After that my thoughts circled only around my transsexuality and I understood that there was no way around my coming out. Starting with my wife and my children, I opened up to friends and a few good colleagues and was very surprised about the largely positive reactions and support offered, as the stories on the Internet were mostly characterized by personal disasters. This also applied to the professional life, where I was not aware of a single comparable case at my employer RWE, which caused me particular anxiety. So I firmly expected to lose my professional and human reputation as well as to be ostracized and ridiculed in this male-dominated, at that time (as I thought at least) quite conservative company.

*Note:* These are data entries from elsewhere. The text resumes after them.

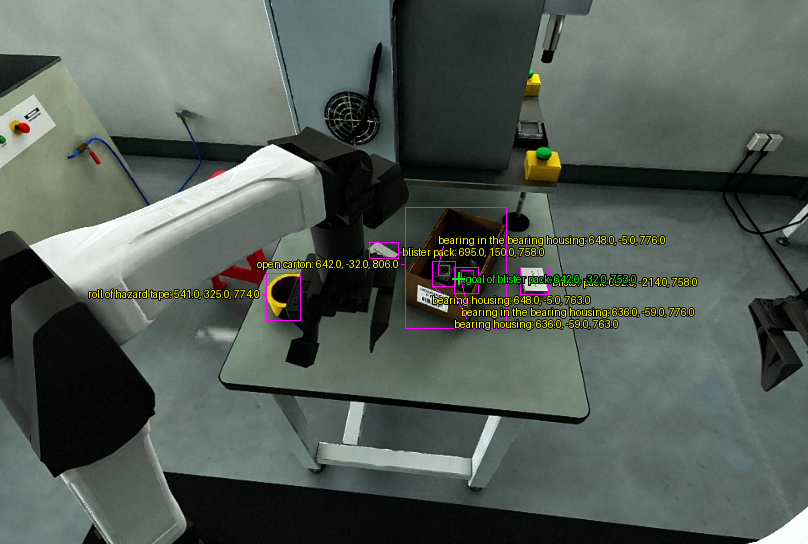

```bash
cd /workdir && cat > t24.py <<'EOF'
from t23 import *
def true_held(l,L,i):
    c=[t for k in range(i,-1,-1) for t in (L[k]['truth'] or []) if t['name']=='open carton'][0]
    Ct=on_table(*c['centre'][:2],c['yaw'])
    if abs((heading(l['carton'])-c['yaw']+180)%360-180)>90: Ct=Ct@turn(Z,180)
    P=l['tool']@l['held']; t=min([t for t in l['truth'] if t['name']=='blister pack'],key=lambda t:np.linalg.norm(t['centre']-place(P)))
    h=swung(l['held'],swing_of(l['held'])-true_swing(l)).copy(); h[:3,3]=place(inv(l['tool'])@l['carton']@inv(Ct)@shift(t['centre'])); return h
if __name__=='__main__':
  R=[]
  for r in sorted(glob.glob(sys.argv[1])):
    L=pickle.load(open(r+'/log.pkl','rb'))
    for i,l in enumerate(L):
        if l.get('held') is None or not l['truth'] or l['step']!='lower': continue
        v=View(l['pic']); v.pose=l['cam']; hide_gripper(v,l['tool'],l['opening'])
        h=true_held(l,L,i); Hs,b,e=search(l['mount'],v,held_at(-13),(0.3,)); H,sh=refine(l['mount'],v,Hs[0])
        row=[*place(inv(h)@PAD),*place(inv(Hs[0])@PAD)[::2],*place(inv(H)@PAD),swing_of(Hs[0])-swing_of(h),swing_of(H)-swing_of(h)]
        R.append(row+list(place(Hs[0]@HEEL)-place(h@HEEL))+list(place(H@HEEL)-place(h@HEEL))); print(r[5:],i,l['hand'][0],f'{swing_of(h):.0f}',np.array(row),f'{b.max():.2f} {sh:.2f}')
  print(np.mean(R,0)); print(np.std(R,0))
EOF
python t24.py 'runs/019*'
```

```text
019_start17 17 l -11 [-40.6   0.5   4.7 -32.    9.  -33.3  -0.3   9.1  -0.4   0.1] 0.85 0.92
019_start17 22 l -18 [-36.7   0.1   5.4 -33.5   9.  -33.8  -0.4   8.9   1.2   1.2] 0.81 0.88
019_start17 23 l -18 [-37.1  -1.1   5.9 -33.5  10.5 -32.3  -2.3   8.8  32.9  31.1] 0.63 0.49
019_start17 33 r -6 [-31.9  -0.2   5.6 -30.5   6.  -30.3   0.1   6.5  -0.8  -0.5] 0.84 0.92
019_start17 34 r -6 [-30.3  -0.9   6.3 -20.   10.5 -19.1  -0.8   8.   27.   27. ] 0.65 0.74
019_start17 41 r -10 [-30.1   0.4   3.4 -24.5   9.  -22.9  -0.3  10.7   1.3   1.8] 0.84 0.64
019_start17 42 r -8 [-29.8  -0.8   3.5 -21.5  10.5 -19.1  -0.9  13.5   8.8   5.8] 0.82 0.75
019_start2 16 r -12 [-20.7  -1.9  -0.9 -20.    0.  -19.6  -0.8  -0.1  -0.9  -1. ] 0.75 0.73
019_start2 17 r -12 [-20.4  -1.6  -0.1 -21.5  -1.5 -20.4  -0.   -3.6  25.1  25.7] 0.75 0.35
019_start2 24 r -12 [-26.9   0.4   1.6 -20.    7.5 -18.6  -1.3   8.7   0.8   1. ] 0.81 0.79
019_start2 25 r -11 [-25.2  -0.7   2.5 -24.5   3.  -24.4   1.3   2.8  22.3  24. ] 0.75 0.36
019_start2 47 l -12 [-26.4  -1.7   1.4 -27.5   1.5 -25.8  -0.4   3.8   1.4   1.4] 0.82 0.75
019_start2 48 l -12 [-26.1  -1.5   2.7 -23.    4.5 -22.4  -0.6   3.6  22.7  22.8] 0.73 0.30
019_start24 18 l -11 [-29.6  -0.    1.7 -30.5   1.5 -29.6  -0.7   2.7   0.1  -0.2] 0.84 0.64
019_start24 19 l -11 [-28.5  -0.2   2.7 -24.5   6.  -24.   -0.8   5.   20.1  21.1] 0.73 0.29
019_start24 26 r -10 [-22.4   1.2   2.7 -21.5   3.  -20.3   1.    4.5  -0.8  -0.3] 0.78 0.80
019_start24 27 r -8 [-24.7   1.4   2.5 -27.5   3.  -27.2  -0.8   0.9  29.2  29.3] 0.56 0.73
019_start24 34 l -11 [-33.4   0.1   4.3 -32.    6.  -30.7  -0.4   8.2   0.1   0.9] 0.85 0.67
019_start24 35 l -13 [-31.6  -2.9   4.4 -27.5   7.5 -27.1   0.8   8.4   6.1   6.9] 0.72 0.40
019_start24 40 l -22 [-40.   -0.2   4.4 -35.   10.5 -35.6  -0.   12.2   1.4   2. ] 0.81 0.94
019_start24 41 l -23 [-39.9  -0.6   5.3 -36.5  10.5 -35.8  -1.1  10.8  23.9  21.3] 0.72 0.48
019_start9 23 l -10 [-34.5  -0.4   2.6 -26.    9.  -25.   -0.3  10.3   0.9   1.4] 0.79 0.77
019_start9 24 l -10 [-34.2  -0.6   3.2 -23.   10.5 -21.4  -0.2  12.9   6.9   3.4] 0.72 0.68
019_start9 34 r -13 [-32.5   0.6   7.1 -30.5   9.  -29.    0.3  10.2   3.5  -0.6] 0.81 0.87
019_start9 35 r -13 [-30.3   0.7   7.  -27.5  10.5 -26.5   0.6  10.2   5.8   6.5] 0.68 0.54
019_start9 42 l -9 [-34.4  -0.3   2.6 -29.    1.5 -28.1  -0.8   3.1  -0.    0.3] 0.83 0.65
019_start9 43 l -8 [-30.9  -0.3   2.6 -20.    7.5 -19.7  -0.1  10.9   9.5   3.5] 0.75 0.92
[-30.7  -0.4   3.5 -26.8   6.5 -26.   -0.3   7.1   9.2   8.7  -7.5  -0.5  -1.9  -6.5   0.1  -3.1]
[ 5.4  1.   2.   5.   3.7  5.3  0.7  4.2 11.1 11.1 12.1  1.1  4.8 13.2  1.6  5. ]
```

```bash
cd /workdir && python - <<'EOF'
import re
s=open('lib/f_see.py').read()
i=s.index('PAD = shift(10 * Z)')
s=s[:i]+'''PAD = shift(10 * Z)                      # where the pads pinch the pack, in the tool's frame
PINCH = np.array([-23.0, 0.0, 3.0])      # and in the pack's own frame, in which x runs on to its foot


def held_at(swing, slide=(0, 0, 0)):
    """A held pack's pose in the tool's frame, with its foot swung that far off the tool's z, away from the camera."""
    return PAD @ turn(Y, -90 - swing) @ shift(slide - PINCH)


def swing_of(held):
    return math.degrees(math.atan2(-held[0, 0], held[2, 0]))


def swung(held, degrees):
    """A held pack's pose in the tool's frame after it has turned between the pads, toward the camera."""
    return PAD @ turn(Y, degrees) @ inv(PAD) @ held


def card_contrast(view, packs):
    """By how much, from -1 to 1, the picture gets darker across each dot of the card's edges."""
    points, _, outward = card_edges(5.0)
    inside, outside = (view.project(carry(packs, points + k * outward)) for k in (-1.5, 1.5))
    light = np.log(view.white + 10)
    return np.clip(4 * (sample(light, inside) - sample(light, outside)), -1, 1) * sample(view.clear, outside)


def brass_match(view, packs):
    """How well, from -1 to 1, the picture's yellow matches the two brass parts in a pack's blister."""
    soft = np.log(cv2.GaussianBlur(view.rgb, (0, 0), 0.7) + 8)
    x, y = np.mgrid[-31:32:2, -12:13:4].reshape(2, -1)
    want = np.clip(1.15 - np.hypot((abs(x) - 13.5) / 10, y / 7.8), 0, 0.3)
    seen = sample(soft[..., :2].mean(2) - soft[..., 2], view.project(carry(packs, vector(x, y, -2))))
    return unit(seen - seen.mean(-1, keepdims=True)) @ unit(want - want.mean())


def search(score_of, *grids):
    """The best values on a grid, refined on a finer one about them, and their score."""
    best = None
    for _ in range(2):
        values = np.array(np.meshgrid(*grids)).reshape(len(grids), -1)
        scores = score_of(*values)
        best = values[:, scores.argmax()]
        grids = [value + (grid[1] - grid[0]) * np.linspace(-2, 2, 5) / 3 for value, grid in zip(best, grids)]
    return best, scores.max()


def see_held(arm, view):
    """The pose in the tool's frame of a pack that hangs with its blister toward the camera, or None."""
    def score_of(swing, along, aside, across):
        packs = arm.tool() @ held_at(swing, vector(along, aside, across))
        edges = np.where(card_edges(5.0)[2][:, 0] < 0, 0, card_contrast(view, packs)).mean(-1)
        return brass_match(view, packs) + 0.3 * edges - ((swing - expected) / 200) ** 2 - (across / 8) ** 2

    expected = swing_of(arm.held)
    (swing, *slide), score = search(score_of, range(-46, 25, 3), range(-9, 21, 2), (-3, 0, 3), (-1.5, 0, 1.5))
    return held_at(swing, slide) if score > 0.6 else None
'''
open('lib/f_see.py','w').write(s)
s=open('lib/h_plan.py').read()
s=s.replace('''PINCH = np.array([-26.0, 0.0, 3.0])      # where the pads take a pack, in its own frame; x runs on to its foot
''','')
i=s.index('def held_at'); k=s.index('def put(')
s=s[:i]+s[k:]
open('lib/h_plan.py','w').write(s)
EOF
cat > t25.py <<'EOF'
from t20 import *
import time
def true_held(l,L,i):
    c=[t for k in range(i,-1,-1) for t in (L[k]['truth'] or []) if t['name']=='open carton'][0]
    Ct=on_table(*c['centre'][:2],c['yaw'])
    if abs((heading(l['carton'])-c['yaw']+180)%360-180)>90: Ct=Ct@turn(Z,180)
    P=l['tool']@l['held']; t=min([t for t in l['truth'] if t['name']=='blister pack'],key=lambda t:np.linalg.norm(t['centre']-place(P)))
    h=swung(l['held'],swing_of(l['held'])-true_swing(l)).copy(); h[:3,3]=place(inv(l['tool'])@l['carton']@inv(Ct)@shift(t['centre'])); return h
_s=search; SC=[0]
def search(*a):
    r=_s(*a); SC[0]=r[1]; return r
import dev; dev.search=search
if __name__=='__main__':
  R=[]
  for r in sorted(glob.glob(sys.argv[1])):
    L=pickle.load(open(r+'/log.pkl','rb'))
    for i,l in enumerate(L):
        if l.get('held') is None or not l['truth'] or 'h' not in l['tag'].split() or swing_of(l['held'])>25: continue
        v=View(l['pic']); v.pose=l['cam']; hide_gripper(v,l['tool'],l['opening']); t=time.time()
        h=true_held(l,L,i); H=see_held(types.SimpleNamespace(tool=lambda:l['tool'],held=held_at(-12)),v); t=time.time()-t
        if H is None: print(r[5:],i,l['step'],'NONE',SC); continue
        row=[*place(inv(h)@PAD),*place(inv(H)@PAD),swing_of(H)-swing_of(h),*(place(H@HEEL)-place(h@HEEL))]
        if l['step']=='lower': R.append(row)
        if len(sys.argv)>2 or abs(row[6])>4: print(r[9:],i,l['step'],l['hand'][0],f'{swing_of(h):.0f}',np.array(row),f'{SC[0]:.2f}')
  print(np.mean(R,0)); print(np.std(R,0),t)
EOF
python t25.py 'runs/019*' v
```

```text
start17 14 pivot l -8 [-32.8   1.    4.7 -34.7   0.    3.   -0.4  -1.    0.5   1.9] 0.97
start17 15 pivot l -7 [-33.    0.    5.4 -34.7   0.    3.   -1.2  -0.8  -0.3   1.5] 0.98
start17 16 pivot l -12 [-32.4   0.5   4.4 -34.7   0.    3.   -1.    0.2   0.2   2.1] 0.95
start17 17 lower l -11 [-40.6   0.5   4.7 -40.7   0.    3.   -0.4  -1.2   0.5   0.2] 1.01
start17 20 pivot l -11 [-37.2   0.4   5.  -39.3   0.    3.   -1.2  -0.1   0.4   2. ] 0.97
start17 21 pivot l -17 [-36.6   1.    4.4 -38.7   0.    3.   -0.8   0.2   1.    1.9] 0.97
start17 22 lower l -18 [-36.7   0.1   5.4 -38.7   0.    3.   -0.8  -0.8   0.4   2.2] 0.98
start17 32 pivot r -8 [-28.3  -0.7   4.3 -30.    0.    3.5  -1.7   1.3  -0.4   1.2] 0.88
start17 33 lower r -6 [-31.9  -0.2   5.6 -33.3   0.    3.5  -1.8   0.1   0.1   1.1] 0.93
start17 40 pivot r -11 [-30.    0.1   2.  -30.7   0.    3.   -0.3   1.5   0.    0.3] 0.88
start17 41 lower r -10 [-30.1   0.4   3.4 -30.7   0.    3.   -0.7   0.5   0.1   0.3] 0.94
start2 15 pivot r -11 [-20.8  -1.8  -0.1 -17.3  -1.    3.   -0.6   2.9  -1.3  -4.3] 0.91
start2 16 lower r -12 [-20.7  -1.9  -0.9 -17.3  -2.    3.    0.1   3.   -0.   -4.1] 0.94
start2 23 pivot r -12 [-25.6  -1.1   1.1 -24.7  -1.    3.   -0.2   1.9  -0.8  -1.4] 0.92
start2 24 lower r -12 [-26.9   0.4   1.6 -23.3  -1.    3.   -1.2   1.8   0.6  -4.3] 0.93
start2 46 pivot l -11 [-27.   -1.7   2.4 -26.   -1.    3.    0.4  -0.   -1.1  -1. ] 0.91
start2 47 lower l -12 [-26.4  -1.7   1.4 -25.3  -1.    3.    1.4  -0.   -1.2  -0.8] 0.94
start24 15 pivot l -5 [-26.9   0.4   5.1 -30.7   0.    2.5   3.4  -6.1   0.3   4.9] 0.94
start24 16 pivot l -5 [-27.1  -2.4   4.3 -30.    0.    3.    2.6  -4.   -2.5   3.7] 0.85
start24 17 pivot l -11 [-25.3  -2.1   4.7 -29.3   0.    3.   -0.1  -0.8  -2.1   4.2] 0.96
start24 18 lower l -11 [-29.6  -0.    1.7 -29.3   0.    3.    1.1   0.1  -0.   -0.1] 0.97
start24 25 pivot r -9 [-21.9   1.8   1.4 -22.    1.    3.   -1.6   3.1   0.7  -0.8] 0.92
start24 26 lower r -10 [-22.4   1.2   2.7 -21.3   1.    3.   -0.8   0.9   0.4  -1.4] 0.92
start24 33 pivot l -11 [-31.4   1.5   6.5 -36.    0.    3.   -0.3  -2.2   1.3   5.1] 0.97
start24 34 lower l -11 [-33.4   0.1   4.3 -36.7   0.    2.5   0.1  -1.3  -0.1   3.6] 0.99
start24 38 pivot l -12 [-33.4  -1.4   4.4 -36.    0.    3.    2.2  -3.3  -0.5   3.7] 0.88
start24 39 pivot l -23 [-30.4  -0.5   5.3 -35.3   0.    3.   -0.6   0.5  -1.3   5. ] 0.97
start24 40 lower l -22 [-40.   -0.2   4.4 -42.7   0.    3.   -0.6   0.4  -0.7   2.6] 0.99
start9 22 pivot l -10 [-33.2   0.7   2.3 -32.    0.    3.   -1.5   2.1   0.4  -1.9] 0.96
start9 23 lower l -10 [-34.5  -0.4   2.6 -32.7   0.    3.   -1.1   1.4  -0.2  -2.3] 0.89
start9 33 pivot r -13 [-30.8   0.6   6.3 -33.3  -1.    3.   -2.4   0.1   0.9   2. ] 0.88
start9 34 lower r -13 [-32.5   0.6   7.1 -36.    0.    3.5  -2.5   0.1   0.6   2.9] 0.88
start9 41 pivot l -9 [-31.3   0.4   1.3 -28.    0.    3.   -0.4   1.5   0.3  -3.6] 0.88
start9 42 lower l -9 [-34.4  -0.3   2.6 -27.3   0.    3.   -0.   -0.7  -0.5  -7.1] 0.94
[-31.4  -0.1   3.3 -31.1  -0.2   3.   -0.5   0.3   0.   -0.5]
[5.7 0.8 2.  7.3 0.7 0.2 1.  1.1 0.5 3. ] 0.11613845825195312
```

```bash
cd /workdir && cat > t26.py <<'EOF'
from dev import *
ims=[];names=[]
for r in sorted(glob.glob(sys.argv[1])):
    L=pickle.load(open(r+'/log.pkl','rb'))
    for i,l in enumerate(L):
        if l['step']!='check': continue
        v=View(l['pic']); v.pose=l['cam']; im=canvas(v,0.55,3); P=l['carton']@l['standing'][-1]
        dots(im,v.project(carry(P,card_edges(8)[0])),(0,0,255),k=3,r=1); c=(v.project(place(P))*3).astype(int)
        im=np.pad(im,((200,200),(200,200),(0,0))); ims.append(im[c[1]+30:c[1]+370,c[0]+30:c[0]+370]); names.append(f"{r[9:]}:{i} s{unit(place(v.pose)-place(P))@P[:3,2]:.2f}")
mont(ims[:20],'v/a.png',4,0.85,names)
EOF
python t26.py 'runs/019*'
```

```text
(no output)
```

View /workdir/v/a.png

But things turned out quite differently. First of all, I ran into an open door in the Diversity department when I asked them for support for my plans to make the transition to becoming a woman at work. Finally, someone at RWE was openly admitting to being transgender by name and face, I was told, and together we worked out a plan for coming out at work, for which I gained support all the way up to the Executive Board. After personally informing a few colleagues and superiors in advance, with whom I had a special relationship, our board of directors sent an e-mail to its managers during my vacation, who in turn distributed it to their employees.

To my delight, I received warm and supportive messages while still on vacation, so that my worries about the reactions of my colleagues melted away like snow in the sun! Numerous other outing conversations followed with people who were personally important to me and with whom I placed particular value on them understanding my story and accompanying me on my journey! However, it should also be mentioned that I lost some friends who did not want to follow my transformation, but in their place I was able to meet wonderful new people.

It was also hard for my closest family, but we stuck together and walked the sometimes rocky road together.

At RWE, we got in touch with another trans* woman, a gay colleague joined us and we founded the LGBTIQ & Friends Network at RWE, which now has 225 members. In addition to warm friendship, we are now united by the goal of making it easier for other members of the LGBTIQ community to come out at work. To this end, we provide assistance and advice and are in close contact with other companies and LGBT*IQ networks in Germany.

Dear Manuela, Thank you very much for YourStory!